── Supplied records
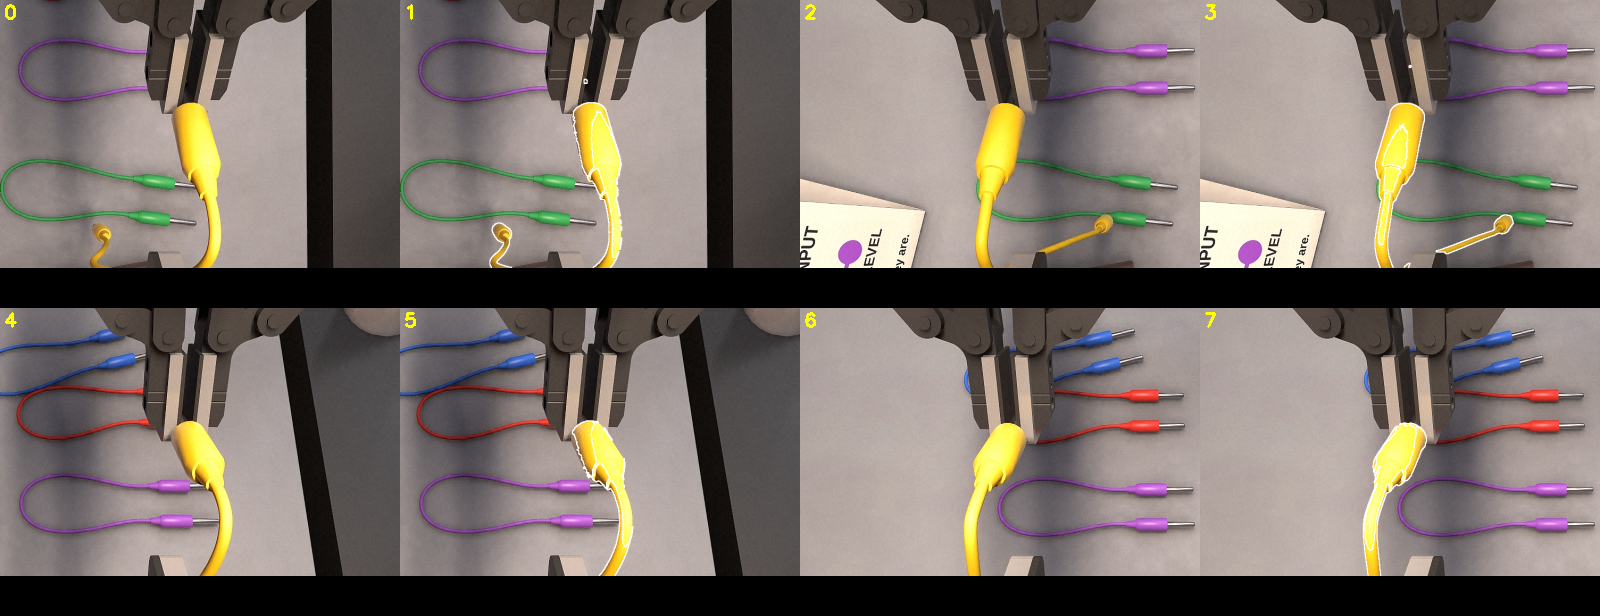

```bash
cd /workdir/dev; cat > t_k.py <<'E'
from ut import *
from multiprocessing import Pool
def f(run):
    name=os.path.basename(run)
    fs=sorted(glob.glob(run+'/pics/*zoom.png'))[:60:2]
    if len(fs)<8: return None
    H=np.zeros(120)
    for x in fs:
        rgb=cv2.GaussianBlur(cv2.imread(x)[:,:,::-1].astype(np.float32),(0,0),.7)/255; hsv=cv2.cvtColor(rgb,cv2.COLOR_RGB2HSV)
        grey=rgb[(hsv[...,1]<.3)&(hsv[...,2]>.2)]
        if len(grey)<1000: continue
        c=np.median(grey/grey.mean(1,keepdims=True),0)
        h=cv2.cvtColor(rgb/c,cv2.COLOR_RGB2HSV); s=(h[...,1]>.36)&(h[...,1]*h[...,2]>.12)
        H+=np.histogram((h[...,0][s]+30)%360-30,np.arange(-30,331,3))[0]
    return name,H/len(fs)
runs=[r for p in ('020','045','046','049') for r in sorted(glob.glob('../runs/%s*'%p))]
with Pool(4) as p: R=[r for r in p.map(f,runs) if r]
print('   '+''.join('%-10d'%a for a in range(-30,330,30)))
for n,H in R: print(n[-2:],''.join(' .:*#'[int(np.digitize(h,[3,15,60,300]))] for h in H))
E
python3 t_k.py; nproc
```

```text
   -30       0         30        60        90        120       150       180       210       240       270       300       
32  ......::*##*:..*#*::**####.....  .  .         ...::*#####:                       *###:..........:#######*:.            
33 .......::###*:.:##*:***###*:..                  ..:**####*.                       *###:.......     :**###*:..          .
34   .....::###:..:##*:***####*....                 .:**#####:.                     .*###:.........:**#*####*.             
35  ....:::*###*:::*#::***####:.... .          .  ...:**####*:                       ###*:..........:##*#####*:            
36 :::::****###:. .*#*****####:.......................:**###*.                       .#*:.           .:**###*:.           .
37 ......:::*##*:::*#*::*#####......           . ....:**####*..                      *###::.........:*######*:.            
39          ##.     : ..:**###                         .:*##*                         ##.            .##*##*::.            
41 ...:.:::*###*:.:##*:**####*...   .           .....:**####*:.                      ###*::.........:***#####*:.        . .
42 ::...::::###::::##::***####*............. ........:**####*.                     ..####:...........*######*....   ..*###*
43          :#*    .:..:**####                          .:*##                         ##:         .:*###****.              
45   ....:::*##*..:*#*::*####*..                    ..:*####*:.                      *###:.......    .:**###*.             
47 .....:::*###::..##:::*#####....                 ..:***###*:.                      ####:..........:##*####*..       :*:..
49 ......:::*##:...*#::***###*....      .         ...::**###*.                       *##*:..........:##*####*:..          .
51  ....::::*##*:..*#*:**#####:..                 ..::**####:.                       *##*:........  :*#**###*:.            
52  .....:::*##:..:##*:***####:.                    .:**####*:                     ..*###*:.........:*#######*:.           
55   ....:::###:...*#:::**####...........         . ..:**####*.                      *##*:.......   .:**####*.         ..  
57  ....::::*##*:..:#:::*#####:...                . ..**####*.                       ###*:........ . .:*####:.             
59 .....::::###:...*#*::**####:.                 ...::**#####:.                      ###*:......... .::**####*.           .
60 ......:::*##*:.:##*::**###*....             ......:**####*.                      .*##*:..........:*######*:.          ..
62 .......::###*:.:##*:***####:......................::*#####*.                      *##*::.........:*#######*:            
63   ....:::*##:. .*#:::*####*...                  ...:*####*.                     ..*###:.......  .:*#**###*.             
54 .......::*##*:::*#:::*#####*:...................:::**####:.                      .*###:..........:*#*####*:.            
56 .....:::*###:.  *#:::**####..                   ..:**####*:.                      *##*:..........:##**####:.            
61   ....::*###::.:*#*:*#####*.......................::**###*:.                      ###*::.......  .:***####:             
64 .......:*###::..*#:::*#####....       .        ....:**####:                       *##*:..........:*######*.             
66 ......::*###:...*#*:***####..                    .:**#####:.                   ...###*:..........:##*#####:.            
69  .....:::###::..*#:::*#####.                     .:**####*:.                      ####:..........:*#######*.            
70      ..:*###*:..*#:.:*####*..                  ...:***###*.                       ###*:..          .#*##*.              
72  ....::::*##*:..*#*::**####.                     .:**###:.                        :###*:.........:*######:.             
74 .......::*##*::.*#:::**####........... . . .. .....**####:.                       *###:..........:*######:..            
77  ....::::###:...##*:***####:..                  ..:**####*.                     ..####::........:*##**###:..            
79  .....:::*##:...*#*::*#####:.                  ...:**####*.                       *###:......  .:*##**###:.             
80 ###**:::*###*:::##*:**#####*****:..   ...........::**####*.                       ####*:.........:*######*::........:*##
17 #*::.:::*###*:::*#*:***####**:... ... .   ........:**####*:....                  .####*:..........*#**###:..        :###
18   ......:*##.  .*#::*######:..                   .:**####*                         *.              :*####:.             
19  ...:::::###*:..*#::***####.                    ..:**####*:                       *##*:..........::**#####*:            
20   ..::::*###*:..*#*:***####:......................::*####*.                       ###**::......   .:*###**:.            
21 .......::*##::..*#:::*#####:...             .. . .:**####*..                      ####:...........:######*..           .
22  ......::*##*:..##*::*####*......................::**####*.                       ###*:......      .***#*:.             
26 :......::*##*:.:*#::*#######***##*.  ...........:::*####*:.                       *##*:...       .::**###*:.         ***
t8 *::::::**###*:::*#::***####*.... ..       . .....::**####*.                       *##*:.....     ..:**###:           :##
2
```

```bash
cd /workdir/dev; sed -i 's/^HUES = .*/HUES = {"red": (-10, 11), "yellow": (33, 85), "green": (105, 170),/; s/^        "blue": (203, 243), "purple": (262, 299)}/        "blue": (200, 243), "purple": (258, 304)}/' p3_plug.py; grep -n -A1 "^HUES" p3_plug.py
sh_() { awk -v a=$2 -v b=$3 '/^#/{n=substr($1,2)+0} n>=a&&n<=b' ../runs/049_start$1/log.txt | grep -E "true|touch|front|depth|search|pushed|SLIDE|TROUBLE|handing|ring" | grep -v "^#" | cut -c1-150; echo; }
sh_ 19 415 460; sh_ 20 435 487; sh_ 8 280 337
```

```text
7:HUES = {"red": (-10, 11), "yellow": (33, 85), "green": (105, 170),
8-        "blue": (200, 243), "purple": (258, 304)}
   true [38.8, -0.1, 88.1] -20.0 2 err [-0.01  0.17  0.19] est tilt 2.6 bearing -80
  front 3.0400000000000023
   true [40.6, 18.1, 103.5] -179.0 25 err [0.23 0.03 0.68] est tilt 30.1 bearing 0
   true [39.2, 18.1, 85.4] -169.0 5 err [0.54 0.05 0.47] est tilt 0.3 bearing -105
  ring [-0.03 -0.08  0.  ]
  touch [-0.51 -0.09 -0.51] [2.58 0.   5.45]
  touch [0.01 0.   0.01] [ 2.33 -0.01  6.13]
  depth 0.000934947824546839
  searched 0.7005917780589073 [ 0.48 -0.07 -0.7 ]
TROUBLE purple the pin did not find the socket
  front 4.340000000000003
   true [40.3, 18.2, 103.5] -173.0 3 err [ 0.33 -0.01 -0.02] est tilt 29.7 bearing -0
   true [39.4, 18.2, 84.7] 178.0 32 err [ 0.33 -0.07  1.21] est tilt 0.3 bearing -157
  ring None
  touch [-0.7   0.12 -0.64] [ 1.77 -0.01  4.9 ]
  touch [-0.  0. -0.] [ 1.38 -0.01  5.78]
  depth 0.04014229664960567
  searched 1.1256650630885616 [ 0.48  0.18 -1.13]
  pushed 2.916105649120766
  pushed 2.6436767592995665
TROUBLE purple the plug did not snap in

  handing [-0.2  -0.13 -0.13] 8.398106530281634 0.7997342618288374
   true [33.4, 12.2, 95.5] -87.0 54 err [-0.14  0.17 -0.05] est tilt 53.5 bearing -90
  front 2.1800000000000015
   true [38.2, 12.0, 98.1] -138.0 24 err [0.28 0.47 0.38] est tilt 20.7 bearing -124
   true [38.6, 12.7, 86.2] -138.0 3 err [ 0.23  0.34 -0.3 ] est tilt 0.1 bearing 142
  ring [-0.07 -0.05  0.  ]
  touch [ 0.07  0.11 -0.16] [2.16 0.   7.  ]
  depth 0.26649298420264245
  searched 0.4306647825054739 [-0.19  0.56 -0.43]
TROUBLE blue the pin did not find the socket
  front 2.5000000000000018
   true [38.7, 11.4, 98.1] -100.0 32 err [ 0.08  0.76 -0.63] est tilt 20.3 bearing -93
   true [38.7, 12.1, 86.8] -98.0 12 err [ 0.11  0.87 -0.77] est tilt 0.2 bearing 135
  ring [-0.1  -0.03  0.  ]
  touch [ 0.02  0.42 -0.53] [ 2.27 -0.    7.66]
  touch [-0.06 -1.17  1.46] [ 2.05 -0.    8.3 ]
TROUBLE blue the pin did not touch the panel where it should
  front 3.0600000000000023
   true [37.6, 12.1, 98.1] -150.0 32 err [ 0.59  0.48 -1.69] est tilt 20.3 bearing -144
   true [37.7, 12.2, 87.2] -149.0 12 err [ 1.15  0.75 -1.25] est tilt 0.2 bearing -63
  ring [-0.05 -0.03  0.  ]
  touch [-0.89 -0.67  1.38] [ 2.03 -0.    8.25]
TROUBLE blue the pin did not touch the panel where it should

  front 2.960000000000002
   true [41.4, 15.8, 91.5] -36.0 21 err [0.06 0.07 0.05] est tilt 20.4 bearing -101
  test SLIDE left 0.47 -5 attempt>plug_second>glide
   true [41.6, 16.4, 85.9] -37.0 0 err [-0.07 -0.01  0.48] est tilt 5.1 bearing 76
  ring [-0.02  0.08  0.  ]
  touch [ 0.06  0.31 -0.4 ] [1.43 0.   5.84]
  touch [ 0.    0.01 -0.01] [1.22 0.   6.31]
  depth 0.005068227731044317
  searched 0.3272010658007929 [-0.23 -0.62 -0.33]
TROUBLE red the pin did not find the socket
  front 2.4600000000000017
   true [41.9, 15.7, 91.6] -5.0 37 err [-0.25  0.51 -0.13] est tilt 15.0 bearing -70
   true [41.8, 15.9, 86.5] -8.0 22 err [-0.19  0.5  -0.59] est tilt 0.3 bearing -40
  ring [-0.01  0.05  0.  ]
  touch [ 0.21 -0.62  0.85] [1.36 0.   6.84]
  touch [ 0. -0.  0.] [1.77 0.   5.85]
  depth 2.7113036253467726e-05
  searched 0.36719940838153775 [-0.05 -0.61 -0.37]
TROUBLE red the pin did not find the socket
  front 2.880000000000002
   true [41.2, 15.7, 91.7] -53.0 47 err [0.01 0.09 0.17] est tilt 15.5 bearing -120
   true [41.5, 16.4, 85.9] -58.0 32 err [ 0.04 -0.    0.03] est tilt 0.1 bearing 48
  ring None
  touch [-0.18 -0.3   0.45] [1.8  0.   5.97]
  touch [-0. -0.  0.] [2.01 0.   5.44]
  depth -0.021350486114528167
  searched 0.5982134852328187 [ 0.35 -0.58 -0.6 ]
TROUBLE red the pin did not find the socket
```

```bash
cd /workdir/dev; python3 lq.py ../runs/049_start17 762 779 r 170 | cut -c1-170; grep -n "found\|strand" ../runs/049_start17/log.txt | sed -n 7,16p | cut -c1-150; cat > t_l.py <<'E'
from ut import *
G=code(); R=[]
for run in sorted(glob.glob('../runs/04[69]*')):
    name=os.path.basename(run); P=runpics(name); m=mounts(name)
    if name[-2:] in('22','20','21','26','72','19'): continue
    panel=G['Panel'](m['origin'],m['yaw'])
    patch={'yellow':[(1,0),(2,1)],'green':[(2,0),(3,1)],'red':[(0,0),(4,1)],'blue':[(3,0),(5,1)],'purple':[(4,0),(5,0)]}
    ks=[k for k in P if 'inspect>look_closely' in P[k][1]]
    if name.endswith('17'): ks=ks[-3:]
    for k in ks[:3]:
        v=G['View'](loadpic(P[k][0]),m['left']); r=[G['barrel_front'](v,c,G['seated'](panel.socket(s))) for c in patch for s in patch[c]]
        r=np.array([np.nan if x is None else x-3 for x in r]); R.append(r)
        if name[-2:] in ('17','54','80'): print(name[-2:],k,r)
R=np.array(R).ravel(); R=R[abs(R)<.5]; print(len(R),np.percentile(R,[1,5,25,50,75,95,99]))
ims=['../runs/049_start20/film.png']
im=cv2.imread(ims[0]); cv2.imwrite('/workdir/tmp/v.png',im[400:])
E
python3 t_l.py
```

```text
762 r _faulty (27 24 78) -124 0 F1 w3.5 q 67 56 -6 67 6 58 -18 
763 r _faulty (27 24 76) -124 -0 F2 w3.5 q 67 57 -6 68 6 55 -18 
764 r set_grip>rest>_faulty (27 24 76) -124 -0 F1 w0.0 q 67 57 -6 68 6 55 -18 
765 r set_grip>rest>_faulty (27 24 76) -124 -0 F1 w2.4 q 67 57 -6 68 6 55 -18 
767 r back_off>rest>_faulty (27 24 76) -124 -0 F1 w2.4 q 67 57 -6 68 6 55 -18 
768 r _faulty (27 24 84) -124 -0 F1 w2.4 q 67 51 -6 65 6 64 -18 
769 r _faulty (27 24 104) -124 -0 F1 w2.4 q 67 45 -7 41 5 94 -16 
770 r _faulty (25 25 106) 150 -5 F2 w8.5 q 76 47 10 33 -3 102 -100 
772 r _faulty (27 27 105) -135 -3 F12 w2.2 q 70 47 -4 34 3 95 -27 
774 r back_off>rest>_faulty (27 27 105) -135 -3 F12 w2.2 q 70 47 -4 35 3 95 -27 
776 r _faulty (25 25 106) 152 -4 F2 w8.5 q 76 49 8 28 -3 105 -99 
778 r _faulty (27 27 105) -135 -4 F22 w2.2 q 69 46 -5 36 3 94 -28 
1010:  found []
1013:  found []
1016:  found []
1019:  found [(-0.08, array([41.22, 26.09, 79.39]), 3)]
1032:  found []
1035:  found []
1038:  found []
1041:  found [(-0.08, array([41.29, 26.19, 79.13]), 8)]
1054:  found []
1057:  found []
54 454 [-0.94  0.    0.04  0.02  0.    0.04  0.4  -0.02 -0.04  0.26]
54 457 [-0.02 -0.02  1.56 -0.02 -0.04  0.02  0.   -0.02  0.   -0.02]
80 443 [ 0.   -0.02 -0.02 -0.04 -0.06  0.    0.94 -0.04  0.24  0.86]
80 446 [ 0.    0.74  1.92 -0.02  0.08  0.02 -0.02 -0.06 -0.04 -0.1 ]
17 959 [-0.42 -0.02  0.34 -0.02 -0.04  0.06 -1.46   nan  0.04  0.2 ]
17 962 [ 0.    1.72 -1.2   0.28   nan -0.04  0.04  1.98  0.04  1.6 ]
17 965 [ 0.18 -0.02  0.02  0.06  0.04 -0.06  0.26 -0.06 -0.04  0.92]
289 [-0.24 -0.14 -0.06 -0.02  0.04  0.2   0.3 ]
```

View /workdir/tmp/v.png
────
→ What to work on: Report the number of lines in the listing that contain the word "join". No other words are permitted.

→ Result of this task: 2